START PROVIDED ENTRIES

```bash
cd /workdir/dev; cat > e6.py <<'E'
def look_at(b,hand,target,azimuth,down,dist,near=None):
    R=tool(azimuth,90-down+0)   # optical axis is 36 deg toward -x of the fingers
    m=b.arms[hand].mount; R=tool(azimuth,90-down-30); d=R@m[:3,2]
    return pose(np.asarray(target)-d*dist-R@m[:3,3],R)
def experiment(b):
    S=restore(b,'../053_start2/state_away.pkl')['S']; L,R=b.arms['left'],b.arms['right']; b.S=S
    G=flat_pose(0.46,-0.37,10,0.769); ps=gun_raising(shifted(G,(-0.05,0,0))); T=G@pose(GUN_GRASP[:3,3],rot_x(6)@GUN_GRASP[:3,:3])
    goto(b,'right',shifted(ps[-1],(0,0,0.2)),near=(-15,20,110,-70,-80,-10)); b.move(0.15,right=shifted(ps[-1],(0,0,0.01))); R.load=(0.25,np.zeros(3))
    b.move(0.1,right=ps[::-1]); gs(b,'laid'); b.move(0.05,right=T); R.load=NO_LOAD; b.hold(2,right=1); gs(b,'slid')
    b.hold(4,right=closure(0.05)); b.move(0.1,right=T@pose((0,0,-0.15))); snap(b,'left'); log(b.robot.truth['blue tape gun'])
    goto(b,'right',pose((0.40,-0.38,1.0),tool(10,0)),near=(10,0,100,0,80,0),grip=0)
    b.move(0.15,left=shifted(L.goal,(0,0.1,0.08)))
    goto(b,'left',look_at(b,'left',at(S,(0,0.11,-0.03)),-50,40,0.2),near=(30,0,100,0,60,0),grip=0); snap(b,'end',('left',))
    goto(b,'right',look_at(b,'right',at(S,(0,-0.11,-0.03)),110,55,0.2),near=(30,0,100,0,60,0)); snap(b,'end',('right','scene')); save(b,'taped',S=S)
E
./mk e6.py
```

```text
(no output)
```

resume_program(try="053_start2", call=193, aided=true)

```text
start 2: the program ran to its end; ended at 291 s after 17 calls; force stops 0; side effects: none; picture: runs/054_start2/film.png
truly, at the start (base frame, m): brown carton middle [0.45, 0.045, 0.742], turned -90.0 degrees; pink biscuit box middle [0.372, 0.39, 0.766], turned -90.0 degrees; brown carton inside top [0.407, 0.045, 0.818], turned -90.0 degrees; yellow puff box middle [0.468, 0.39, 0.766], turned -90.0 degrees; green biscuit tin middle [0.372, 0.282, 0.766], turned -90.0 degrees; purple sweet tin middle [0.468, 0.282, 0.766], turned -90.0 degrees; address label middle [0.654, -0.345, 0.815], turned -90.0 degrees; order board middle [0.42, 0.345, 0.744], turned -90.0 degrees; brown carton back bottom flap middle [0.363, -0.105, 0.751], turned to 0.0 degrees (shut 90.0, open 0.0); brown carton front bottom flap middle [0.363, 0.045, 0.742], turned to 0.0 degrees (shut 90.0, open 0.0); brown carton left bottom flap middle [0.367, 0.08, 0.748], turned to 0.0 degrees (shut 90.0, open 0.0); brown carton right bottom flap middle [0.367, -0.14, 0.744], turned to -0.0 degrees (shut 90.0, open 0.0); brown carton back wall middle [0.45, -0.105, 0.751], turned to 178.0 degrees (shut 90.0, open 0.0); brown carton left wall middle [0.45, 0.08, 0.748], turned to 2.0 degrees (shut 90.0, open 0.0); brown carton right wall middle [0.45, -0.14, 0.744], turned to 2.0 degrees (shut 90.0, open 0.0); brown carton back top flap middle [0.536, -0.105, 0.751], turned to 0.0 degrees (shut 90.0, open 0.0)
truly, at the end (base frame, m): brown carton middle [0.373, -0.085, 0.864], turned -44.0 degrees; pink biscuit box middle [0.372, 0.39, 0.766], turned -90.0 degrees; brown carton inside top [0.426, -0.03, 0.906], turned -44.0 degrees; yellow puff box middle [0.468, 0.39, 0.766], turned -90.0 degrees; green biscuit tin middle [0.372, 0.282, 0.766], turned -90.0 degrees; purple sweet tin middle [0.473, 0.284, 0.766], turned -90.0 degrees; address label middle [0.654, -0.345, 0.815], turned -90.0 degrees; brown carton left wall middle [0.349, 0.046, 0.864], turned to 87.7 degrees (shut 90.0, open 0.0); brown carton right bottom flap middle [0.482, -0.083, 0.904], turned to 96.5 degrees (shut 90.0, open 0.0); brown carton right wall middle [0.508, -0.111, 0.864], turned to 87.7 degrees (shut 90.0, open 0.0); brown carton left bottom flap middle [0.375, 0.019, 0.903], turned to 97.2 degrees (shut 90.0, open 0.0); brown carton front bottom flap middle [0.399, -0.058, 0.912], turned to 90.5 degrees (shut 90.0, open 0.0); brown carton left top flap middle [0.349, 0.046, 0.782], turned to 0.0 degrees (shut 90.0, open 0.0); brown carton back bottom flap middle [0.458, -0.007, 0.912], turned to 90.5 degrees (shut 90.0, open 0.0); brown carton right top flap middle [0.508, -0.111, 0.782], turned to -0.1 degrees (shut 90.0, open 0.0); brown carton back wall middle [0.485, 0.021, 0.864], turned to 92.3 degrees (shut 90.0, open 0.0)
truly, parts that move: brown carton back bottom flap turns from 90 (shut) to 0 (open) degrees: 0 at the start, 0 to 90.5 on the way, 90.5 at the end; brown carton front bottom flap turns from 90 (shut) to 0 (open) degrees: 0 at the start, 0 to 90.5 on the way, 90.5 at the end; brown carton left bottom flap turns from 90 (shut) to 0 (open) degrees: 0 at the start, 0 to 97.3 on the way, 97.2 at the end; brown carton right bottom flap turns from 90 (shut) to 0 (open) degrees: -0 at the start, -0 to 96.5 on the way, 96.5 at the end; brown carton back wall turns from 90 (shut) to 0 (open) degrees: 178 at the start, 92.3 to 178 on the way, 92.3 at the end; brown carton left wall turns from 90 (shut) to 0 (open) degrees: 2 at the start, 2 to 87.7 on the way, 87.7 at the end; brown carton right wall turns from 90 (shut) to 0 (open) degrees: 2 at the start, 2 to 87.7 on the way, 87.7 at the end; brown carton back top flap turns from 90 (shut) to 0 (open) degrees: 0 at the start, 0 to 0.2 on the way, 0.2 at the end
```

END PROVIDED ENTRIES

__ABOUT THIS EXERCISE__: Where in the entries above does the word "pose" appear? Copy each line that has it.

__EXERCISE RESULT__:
    return pose(np.asarray(target)-d*dist-R@m[:3,3],R)
    G=flat_pose(0.46,-0.37,10,0.769); ps=gun_raising(shifted(G,(-0.05,0,0))); T=G@pose(GUN_GRASP[:3,3],rot_x(6)@GUN_GRASP[:3,:3])
    b.hold(4,right=closure(0.05)); b.move(0.1,right=T@pose((0,0,-0.15))); snap(b,'left'); log(b.robot.truth['blue tape gun'])
    goto(b,'right',pose((0.40,-0.38,1.0),tool(10,0)),near=(10,0,100,0,80,0),grip=0)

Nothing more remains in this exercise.